Chile Pesto Noodles

best chile pesto recipe

You’ll love this spicy spin on pesto!

Most of the time pesto is made with fresh basil leaves, olive oil, garlic, pine nuts, Parmesan cheese and a dash of sea salt, but today we are making pesto with some very interesting ingredients. Charred jalapeños, cilantro and arugula are a fiery combination that completely wake up the taste buds!
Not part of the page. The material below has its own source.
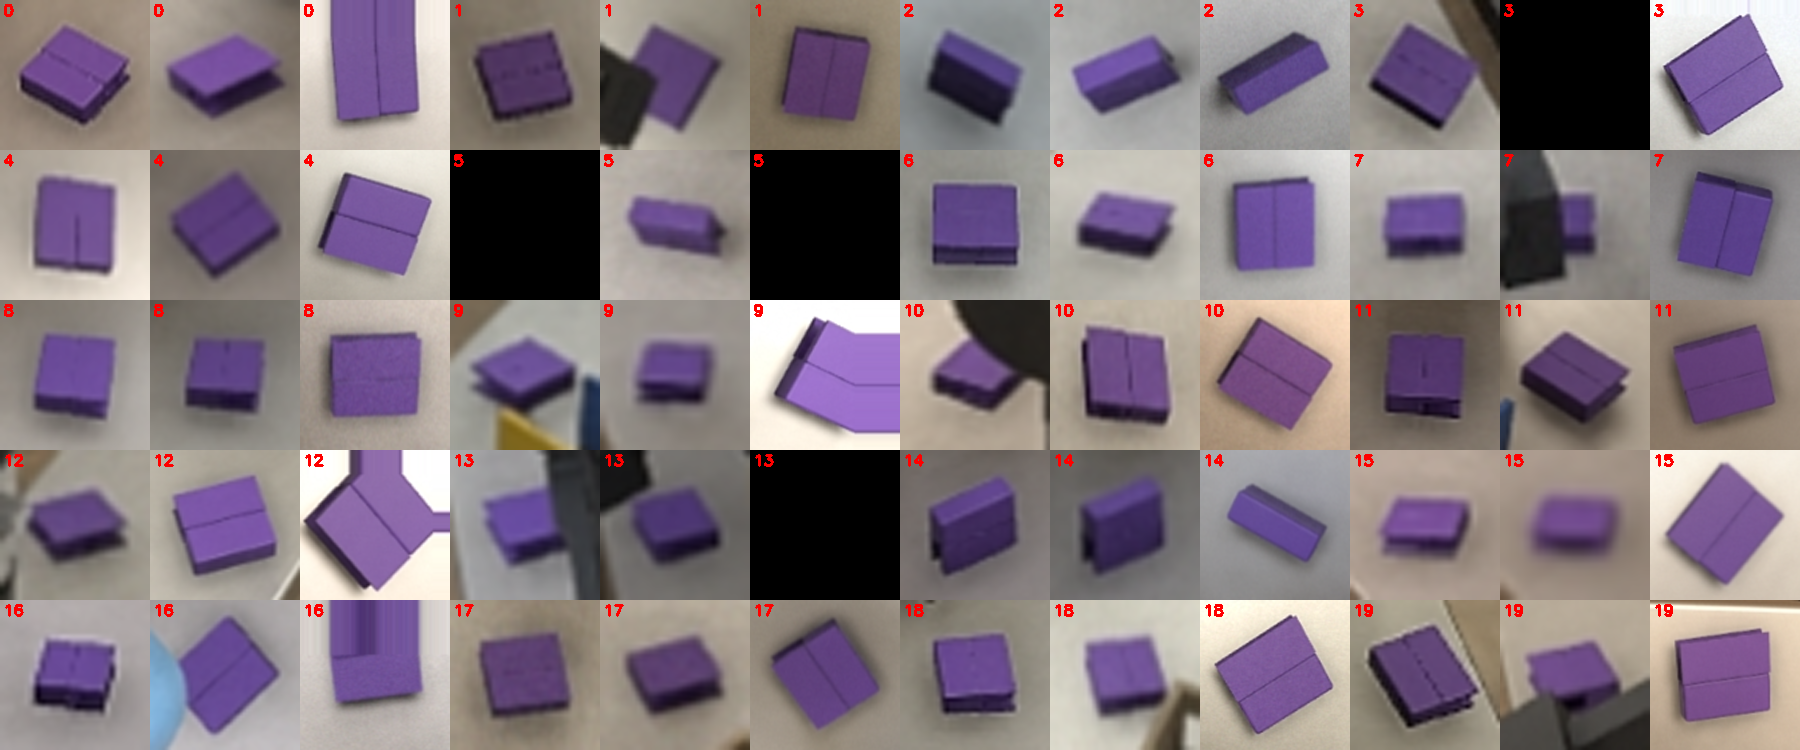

While you may be tempted to purchase store-bought pesto, it’s really worth the minimal effort needed to make your own. Not only does homemade pesto taste SO MUCH better, you’re also able to make it dairy-free, by leaving out the Parmesan, and preservatives. And let’s be perfectly honest…throwing ingredients into a food processor is not what you’d call strenuous work. It’s pretty darn easy.

For a classic basil pesto try this simple dairy-free recipe: ½ cup raw walnuts, 3 cups fresh basil leaves, 4 garlic cloves, 1 teaspoon sea salt, ¼ cup olive oil, ½ cup nutritional yeast and 1 Tablespoon lemon juice. Combine in a food processor.

Chile Pesto Noodles
A Recipe by Diana Keuilian
Prep time
Cook time
Total time
Serves 4

  • 3 green jalapeños
  • ½ cup pistachios, shelled
  • 2 cups fresh cilantro
  • 2 cups fresh arugula
  • 1 Tablespoon fresh oregano
  • 3 cloves garlic
  • 1 Tablespoon ground cumin
  • juice from 1 lime
  • ⅓ cup broth (chicken or veggie)
  • ¼ cup olive oil
  • dash of sea salt and black pepper
  • 4 organic zucchini –turned into noodles (Watch this Video to Learn How)

  1. Place the jalapeños on a grill pan over medium heat. Cook until evenly charred. Remove from heat and place in a paper bag. Fold the bag closed and leave for 10 minutes. When cool enough to handle, rub off the skins with a paper towel, slice in half and remove the seeds.
  2. Place the pistachios in a small, dry skillet. Cook over medium heat until lightly toasted.
  3. Place the jalapeños, pistachios, arugula, oregano, garlic, cumin, lime, broth, olive oil, sea salt and black pepper in a food processor. Pulse until creamy. Place the zucchini noodles in a large bowl and mix with the pesto. Enjoy!

Calories: 213     Fat: 18 g     Carbohydrates: 12 g     Sodium: 249 mg     Fiber: 3 g     Protein: 4 g    
best chile pesto recipe

Serve with a side of grilled chicken breast for a delicious, fiber-filled meal!